MED-LMD Landscape dynamics modelling in the Meditteranean

Ortolan bunting hybrid SDM

Overview of the application

Ortolan bunting

The Ortolan Bunting, Emberiza hortulana (L.), is an open-habitat bird suffering large-scale declines across Europe due to general habitat loss and degradation as a consequence of farming intensification and homogenization of agricultural landscape. In contrast with overall European trends, recent surveys have demonstrated a recent remarkable population increase in Catalonia (NE of Spain) (Brotons et al. 2008). Although the Ortolan Bunting may be found in several habitat types, such as montane and subalpine meadows, open shrublands and farmlands, previous work has indicated the use of recently burnt areas in relatively high density, both in Catalonia and in other European countries. The analyses of large scale atlas data suggest that the use of recent burns may be constrained by dispersal thus making of this species a good candidate to investigate species distribution changes in contexts in non-equilibrium cases (Brotons et al. 2008).

Objective

In this application we compared the ability of traditional correlative and hybrid species distribution models to reproduce the distribution dynamics of the Ortolan Bunting in a highly dynamic landscape driven by land abandonment and wildfire in Catalonia.

Summary

Changes in landscape were obtained using the MEDFIRE landscape dynamics model. Correlative models can only project habitat suitability changes following landscape modification, hence assuming equilibrium with environmental conditions at all times. Instead, we used a hybrid species distribution model integrating the tracking of habitat suitability changes from a correlative model with a spatially-explicit population model including a dispersal module, and assuming equilibrium in the initial state only.
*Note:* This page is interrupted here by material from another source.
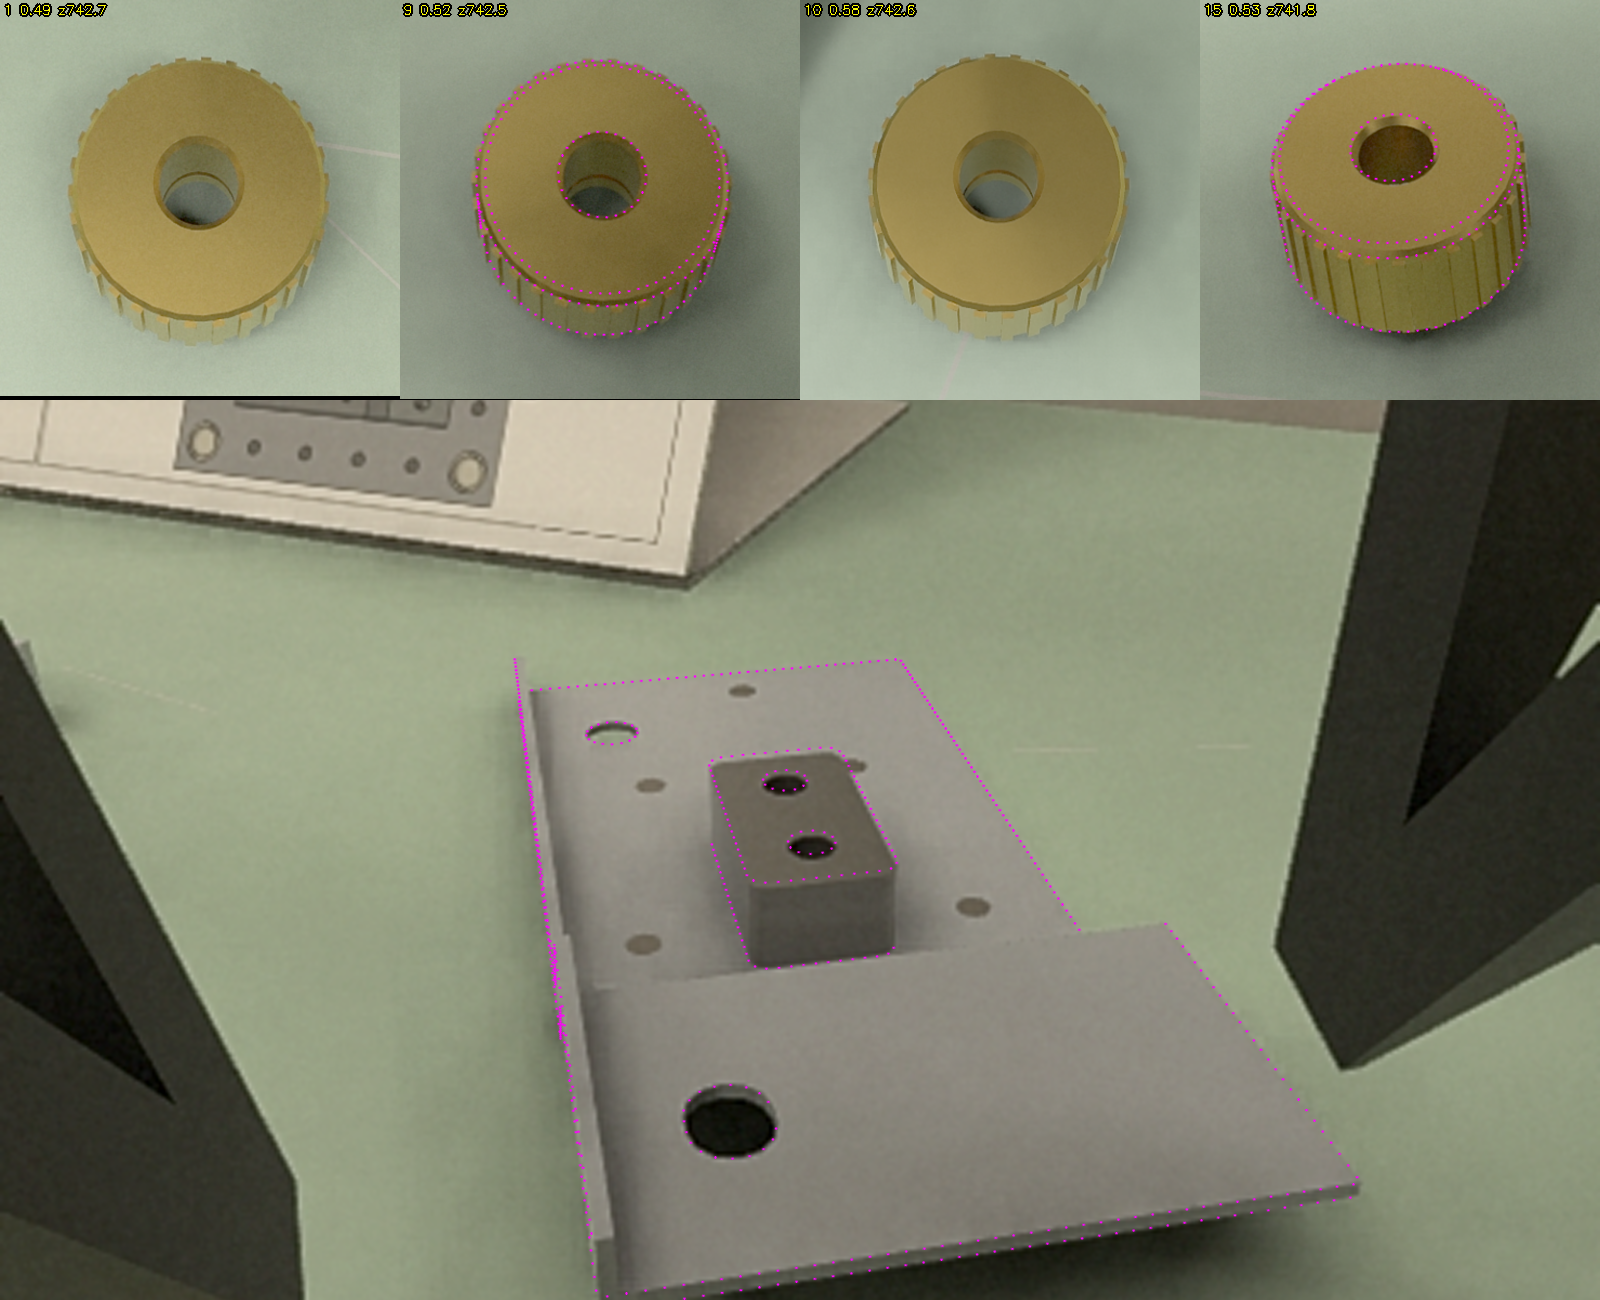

We ran our hybrid model under different scenarios of dispersal capability to generate different predictions of distribution change under a context of change in habitat suitability driven by fire disturbance. We then validated correlative and hybrid model results using two independent data sets obtained from independent monitoring efforts in recent burns and more stable habitats, thus allowing models to be evaluated using a temporal perspective. The comparison of correlative and hybrid model performance allowed us testing the degree to which species distribution dynamics (i.e. colonization patterns) are constrained by dispersal and/or habitat availability and thus evaluate the expected gain in moving from purely correlative to hybrid SDMs in the case of species inhabiting highly dynamic landscapes.

Landscape dynamic modeling details

We generated environmental dynamics related to fire and succession processes as follows. First, we took information from available forest maps in order to generate environmental layers to be used as predictors in habitat suitability models. Some of these layers were dynamically updated: the amount of forested areas, stable non-forested open areas, shrubland and non-forested open areas induced by fire. We used the MEDFIRE spatially explicit landscape simulation model (ver. 3, see Model archives) in order to update these dynamic environmental layers from 2000 to 2009. Since we knew the 2000-2009 historical fire sequence from available spatial databases, we used this information to determine areas impacted by fire disturbance. The succession sub-module was used to track post-fire transitions and forest maturation.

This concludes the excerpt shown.